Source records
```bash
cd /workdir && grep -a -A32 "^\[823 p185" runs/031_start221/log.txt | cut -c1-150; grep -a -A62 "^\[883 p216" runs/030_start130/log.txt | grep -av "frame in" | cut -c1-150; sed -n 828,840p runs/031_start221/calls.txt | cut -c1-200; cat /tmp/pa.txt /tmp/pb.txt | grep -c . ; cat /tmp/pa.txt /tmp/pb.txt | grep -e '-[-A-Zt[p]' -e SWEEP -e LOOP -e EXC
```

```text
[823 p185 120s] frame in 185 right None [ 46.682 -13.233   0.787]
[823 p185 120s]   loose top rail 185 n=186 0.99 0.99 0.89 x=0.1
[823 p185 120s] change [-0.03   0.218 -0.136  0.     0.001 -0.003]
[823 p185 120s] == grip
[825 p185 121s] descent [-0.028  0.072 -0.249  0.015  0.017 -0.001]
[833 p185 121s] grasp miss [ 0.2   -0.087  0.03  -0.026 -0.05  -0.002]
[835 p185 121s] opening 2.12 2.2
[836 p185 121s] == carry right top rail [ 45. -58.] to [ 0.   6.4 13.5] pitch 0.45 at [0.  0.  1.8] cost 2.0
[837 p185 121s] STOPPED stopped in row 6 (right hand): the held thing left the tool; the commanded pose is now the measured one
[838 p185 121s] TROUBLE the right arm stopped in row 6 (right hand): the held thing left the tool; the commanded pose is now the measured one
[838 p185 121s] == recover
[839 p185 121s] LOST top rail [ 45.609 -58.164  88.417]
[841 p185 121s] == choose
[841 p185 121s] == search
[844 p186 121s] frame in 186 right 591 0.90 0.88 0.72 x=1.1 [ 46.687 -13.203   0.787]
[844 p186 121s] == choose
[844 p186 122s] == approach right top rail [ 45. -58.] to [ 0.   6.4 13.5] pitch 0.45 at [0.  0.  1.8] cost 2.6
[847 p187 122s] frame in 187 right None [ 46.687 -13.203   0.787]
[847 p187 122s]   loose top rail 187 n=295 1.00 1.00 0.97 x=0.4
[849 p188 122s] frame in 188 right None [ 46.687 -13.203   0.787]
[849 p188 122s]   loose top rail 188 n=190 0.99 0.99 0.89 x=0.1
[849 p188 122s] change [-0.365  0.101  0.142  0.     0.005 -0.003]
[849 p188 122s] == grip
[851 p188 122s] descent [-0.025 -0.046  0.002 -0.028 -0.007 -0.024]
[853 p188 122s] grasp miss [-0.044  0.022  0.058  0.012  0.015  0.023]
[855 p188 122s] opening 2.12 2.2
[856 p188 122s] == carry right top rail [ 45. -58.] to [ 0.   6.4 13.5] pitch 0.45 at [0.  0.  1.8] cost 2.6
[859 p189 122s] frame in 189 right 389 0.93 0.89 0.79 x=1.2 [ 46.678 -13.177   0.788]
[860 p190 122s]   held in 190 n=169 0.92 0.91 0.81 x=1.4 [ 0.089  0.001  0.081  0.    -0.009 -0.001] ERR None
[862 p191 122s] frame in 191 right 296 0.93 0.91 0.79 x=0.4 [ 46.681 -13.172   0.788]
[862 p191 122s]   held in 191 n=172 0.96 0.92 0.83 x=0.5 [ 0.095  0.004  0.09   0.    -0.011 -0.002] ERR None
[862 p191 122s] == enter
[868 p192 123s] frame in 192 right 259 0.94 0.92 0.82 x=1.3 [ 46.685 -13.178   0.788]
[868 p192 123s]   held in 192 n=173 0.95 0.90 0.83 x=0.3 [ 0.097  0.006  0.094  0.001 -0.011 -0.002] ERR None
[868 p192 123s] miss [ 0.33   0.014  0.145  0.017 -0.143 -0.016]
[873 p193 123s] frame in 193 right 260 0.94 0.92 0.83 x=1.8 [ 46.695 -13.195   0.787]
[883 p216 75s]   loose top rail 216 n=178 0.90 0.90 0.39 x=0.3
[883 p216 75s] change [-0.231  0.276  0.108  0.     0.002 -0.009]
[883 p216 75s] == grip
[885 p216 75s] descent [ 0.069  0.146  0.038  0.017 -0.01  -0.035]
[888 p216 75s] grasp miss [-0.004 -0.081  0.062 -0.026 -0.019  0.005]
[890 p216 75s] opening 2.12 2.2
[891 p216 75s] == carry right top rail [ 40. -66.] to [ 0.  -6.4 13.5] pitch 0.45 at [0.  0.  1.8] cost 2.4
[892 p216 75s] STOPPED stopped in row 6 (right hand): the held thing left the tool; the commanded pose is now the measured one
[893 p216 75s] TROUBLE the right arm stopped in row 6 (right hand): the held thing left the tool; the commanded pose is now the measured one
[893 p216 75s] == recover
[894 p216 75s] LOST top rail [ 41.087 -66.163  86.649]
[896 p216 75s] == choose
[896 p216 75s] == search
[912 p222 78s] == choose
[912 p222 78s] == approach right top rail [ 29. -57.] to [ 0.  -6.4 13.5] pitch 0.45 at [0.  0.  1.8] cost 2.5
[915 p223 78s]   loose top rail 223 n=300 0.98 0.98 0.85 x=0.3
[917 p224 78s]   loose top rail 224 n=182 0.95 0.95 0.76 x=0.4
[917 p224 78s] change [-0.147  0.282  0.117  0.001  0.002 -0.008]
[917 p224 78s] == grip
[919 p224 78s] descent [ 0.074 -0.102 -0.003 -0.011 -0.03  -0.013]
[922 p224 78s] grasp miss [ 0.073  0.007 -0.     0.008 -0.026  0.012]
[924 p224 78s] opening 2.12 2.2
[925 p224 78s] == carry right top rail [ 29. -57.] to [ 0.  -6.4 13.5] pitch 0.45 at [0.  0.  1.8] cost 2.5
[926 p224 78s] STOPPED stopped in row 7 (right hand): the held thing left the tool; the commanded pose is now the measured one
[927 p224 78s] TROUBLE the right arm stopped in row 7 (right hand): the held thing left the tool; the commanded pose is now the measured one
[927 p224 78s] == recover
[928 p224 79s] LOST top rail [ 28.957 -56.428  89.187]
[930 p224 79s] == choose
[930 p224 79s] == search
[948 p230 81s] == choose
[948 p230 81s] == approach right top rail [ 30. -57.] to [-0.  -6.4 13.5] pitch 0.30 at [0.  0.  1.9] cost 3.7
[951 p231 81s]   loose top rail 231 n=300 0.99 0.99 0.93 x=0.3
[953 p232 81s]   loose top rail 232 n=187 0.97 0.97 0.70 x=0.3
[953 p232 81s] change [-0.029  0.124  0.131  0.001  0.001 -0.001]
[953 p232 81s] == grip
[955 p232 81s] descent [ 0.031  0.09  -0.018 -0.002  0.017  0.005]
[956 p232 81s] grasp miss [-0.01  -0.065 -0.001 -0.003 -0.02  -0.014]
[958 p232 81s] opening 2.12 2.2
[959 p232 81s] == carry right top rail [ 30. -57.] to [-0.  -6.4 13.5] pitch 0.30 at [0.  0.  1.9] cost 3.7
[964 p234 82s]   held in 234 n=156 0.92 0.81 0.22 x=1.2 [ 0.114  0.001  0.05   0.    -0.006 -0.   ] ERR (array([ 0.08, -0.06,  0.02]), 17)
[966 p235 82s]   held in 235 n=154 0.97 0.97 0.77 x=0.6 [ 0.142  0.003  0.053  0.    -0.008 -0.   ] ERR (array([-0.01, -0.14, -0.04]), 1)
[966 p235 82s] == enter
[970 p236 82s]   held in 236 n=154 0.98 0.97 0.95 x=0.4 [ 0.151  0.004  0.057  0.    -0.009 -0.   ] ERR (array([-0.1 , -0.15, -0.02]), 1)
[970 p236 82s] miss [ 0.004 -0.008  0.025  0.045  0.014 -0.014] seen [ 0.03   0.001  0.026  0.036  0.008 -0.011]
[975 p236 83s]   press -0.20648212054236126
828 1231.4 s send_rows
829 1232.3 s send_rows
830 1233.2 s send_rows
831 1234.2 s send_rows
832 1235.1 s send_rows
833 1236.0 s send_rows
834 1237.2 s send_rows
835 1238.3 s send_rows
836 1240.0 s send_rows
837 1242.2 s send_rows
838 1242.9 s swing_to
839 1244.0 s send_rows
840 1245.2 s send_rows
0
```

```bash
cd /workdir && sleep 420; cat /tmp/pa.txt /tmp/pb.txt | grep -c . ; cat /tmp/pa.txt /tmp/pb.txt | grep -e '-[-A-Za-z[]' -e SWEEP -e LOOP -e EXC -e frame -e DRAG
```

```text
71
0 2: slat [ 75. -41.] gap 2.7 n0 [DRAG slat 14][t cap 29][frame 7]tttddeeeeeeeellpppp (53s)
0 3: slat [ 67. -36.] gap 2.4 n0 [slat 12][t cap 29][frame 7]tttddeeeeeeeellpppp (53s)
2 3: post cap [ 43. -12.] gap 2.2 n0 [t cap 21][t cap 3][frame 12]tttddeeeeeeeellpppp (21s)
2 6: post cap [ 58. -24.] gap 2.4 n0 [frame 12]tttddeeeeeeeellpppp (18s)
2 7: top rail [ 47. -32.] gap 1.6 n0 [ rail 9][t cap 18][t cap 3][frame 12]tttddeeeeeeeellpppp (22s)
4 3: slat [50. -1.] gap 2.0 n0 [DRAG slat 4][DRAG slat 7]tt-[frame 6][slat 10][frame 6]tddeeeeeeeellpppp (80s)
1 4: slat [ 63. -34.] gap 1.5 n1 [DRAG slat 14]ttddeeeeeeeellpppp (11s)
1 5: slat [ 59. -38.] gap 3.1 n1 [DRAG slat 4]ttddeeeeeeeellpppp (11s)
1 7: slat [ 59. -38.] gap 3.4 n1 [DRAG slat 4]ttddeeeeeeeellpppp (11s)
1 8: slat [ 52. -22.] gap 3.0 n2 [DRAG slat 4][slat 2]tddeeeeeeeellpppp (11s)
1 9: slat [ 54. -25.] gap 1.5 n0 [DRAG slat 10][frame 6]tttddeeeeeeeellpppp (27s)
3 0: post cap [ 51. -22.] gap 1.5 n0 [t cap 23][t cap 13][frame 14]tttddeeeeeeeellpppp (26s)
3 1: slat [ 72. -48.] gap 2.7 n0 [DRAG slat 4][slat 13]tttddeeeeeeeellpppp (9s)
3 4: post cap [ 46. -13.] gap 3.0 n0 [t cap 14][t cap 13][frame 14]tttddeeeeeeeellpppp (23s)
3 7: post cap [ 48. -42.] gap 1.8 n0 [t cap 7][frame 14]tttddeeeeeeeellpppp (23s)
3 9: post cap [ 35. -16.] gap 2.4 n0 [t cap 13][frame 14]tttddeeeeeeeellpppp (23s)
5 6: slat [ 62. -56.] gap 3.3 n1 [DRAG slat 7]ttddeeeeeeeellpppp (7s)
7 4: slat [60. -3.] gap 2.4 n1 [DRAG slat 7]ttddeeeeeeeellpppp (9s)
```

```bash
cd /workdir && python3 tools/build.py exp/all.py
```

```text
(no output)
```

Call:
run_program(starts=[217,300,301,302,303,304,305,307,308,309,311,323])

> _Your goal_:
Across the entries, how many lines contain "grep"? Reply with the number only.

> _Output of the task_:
2